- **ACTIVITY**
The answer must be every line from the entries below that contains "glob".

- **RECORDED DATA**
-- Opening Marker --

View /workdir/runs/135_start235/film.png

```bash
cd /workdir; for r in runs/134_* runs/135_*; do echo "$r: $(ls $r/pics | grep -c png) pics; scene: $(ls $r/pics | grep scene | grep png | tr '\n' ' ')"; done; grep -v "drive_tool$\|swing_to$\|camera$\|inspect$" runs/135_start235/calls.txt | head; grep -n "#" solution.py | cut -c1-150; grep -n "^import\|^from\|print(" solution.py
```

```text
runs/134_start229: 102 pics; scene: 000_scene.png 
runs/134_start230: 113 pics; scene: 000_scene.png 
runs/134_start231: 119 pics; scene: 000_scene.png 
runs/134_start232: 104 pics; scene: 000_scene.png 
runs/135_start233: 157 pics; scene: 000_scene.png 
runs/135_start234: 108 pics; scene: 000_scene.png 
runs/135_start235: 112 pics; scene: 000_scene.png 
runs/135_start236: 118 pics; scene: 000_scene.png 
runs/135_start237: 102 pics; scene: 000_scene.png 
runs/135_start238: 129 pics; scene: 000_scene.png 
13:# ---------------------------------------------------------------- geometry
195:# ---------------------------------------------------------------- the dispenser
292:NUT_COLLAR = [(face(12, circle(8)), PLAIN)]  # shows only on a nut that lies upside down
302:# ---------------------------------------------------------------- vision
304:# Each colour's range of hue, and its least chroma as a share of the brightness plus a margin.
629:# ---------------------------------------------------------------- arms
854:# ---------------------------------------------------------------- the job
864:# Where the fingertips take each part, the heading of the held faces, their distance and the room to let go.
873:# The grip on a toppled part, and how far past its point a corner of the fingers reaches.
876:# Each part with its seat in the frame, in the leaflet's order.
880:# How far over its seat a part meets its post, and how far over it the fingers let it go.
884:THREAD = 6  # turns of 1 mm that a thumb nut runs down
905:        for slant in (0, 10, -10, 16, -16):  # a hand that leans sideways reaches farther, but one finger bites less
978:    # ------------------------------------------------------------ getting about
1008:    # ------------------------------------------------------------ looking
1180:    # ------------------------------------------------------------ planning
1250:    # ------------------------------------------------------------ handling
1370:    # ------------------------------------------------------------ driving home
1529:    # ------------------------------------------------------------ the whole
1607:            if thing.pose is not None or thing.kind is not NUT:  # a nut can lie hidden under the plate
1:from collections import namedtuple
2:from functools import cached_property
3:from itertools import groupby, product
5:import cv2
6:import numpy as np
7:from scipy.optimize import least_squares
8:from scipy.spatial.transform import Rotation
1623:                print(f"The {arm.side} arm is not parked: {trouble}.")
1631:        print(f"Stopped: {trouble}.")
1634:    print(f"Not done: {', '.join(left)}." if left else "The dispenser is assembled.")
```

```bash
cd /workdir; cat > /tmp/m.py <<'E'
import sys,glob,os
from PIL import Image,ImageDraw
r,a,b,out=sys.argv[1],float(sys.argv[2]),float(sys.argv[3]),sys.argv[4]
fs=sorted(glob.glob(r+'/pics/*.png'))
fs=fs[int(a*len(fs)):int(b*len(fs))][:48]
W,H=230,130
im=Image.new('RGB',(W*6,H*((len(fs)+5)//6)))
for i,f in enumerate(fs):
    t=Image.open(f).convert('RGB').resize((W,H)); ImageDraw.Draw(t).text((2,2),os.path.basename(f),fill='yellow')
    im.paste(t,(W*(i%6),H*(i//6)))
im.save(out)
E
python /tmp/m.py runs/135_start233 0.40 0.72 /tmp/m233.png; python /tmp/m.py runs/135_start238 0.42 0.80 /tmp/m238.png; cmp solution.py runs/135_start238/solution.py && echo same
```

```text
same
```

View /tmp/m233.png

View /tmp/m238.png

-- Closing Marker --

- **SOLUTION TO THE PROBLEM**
import sys,glob,os
fs=sorted(glob.glob(r+'/pics/*.png'))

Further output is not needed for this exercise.